Хорсун встал, кивнул вдове Кугаса и вышел.

– Ты один никогда не оставишь меня, – шепнул Аргысу, отвязывая уздечку от выемки коновязи. Хотелось ускакать куда-нибудь далеко и никого не видеть. Пусть бы люди навек забыли, что был-де такой багалык…

Слезы ярости и горя застилали Хорсуну глаза. Не заметил приближения жреца в остроконечной шапке с кудрявой гривой, не услышал звона упреждающих колокольцев. Сандал окликнул:

– Да будут благословенны…

– Чего тебе надо? – грубо перебил багалык, отворачиваясь. Вечно эти, в белых одеждах, приходят в неподходящее время! Тут не знаешь, что делать – то ли искать сбежавшую Нарьяну, то ли бросить все и уехать из Элен!

Жрец мягко тронул за локоть.

– Пойдем, Хорсун, – сказал необычно тихим голосом. – Я покажу тебе могилу твоей жены. Я похоронил ее в нескольких кёсах отсюда возле Скалы Удаганки. Прости, что не дал с ней попрощаться. Женщина не сумела одна справиться с родами. Буря ее застала. Разрешилась, бедняжка, сама, родила в непорочных горах. А ты ведь знаешь, что носящим платья запрещено ходить туда. Поэтому пришлось сразу, как только я…

– Где Нарьяна? – прервал Хорсун, круто развернувшись. Не в силах преодолеть грызущего отчаяния, снова не смог сдержаться… и – да лети все на свете к бесам! – схватил жреца за отвороты дохи, едва не придушив его. – Что ты тянешь, чего не договариваешь, старый пустобрех?!

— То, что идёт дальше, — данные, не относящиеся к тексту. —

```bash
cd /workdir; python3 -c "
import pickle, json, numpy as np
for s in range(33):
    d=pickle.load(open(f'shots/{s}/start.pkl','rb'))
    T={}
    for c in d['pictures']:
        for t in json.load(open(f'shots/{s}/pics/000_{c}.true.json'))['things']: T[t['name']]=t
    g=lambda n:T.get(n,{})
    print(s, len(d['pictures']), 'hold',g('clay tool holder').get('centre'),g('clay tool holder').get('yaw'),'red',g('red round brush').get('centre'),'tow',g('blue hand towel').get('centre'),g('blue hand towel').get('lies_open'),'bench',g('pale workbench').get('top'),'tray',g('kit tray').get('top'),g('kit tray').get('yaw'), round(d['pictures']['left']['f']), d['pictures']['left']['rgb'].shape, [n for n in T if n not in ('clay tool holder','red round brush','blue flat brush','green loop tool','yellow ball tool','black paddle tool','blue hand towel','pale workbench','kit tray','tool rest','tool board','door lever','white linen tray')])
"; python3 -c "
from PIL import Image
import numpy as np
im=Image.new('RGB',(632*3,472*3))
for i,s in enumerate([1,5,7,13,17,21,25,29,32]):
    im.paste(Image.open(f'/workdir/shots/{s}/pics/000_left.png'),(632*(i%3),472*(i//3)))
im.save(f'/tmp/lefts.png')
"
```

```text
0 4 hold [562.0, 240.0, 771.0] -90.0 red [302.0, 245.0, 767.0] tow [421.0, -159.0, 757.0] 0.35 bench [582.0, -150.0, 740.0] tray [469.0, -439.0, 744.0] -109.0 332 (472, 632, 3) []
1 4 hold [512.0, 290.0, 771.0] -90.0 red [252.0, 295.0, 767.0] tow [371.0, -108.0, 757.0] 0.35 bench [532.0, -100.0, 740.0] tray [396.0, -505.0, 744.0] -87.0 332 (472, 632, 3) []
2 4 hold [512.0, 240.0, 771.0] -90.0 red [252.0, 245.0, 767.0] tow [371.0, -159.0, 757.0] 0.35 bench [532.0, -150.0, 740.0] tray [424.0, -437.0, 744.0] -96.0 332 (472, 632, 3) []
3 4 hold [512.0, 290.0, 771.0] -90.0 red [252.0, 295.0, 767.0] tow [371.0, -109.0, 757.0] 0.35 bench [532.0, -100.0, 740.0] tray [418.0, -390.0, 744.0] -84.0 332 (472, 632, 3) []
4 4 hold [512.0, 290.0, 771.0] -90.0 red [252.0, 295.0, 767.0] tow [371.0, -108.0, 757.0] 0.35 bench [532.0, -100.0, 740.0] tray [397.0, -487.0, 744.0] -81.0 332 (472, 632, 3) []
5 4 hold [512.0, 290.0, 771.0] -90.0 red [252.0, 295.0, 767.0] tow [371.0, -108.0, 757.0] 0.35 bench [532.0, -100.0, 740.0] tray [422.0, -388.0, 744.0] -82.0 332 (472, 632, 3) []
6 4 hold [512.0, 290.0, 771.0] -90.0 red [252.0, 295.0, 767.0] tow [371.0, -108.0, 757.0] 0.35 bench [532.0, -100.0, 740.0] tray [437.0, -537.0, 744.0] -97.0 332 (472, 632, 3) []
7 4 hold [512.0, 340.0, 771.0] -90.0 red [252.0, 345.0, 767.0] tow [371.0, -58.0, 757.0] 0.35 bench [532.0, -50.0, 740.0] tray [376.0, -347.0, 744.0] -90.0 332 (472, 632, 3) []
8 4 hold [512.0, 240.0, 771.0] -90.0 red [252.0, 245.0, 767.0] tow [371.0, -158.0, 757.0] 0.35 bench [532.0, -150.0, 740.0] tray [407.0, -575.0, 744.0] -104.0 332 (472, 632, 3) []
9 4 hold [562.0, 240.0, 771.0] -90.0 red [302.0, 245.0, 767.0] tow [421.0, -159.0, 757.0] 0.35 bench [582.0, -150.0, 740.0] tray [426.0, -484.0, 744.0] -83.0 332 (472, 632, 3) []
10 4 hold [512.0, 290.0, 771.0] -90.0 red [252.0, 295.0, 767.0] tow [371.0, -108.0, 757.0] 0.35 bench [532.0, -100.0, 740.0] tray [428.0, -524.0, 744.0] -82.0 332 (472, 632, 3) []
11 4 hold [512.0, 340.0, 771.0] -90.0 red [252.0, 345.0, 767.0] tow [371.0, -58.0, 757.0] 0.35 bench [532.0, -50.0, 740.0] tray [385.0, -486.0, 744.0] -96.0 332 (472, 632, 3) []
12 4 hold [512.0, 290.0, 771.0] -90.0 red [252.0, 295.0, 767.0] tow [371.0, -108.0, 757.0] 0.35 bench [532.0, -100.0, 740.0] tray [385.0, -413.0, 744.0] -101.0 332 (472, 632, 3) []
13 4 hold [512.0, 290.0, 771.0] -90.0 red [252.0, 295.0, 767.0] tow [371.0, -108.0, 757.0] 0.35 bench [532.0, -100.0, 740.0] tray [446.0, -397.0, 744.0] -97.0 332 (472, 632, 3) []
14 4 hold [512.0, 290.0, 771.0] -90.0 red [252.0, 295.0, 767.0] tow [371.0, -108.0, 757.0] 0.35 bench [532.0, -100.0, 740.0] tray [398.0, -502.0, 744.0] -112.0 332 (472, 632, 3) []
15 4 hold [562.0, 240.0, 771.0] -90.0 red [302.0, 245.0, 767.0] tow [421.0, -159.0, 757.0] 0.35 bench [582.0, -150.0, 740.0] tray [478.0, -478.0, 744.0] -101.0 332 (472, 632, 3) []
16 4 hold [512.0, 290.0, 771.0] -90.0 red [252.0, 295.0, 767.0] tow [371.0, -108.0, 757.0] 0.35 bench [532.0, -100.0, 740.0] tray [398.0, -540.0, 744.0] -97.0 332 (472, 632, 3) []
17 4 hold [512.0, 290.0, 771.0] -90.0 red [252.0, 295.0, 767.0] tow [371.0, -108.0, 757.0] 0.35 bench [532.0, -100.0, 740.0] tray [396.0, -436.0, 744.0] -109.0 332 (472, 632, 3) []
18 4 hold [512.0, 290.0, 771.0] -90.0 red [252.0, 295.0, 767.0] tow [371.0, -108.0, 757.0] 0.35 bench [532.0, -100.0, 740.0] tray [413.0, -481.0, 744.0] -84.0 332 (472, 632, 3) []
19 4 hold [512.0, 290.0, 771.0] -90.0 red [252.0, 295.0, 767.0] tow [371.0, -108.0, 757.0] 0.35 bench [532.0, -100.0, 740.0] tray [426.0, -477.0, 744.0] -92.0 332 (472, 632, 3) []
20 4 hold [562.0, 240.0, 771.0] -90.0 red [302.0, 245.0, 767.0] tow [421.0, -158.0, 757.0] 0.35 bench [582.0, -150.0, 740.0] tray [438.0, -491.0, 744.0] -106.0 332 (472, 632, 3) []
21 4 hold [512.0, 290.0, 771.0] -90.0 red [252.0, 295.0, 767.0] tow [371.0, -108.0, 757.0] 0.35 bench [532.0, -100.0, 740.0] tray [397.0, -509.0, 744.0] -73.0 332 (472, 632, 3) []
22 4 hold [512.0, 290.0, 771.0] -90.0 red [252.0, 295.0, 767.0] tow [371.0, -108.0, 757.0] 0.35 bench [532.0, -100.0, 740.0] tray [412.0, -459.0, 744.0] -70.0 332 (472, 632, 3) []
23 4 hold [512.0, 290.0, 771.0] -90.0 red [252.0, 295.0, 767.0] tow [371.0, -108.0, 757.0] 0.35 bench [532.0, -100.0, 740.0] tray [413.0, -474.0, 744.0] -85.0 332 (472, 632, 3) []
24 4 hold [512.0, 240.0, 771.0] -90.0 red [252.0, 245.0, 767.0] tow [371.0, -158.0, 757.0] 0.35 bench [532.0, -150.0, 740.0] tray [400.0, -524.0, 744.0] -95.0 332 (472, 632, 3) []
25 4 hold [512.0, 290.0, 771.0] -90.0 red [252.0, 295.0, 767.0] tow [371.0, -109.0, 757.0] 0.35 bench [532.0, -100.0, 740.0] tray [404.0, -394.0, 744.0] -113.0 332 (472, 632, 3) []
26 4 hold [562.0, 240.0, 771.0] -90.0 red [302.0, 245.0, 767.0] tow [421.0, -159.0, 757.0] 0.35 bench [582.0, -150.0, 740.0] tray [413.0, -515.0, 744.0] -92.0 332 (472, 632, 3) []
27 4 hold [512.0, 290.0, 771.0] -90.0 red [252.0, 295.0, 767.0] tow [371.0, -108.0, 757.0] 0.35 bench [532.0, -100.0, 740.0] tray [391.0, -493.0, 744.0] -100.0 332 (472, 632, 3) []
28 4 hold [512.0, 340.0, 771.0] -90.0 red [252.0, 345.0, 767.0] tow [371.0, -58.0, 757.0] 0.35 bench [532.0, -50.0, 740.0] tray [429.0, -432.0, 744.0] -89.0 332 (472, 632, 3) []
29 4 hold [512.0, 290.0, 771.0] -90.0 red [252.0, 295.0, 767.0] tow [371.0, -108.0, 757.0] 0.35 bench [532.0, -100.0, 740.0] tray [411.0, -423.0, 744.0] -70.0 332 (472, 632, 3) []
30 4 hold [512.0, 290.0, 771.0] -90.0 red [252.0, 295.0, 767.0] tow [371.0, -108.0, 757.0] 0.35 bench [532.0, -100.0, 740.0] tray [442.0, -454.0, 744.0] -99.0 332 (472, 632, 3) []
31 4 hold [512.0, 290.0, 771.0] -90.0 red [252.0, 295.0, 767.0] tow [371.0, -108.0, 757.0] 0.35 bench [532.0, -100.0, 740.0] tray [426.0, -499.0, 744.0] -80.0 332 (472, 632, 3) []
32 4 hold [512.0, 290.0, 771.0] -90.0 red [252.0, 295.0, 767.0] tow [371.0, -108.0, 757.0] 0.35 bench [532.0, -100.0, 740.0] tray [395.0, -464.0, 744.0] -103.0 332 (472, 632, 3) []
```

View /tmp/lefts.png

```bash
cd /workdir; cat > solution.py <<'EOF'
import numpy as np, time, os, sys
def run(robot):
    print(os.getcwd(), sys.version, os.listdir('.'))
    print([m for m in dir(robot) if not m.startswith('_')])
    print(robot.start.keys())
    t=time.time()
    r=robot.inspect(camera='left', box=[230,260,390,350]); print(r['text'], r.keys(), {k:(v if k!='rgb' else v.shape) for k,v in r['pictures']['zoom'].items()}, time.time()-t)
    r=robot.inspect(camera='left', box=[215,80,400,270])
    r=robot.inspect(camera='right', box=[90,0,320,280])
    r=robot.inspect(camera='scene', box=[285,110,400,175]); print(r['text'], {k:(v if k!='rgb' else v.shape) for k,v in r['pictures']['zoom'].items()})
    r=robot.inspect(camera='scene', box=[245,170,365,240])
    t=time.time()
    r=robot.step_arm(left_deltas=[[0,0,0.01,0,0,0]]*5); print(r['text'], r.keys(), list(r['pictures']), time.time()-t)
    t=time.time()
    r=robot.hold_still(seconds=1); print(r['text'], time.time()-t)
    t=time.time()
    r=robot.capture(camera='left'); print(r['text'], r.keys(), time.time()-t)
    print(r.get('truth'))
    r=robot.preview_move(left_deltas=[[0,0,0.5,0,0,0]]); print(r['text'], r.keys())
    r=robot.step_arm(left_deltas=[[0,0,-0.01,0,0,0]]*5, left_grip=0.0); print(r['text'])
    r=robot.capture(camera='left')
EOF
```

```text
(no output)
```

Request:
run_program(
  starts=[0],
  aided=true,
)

Сандал старался сохранить достоинство, насколько ему это позволяли грозящая скандалом обстановка и страшно задергавшийся шрам. Просипел в искаженное мукой лицо багалыка:

– Она умерла. Я похоронил их вместе… Твою жену и твоего мертворожденного сына.

Домм третьего вечераДар трехликого Кудая

Эмчита то шла, то бежала рядом с Берё по лесной тропинке все дальше и дальше, пока собственное дыхание не пригрозило: стой, иначе прервусь! Она остановилась. Пригнулась и удачливо нащупала ствол поверженной бурей ели. Наскоро сметя с него снег шапкой, без сил свалилась на дерево. Пес деловито обнюхал обломленный комель. Взволновался, учуяв на снегу душистый поскреб пробежавшей недавно волчицы, и пометил дерево сбоку.

– Иди, погуляй немного, – разрешила слепая. – А я посижу. Устала.

Повторять Берё не надо – завернув кольцом на спину тугой пушистый хвост, ускакал по своим важным делам. Далеко не отойдет. Как бы ни манил соблазнительный дух волчицы, как бы привлекательно ни пахли кусты и канавки с тельцами птичек, забота о хозяйке главнее всего.

Старуха содрогнулась, снова услышав завывания Сордонга и топот коней. Выходит, вместо того чтобы уйти в другую сторону, Берё вывел ее близко к Дирингу. Сама виновата: надо было сразу сказать: «Домой». Это слово пес понимает с ходу. А она напугалась и обо всем забыла. Эмчита подняла лицо к небу: ох как же она напугалась!..

Собрав остатние силенки, слепая крепко сосредоточилась и приказала себе не думать о перевернувших душу словах Хорсуна, не вспоминать крадущегося голоса странника, льдистых глаз его, жуткого имени… Иначе недолго сойти с ума.

Багалык в гневе. Однако, наверное, понял, что медлить нельзя, и отправил Никсика с кем-нибудь из воинов в Крылатую Лощину. Представить страшно лицо несчастного! Пальцы запомнили мягкую, дутую и словно какую-то пористую кожу лица старшины аймака Сытыган. Зачем же он шел к отшельнику? Должно быть, хотел попросить противоядия. Говорят, Сордонг был когда-то шаманом, умел лечить… Эмчита вздохнула. Может, он водил знакомство с Сарэлом? Да, конечно, ведь жили в одной долине. Правда, джогур Сордонга считался черным, дарованным опасными духами. А Сарэл слыл белым волшебником, близким к небу, как Терют и удаганка Гуона…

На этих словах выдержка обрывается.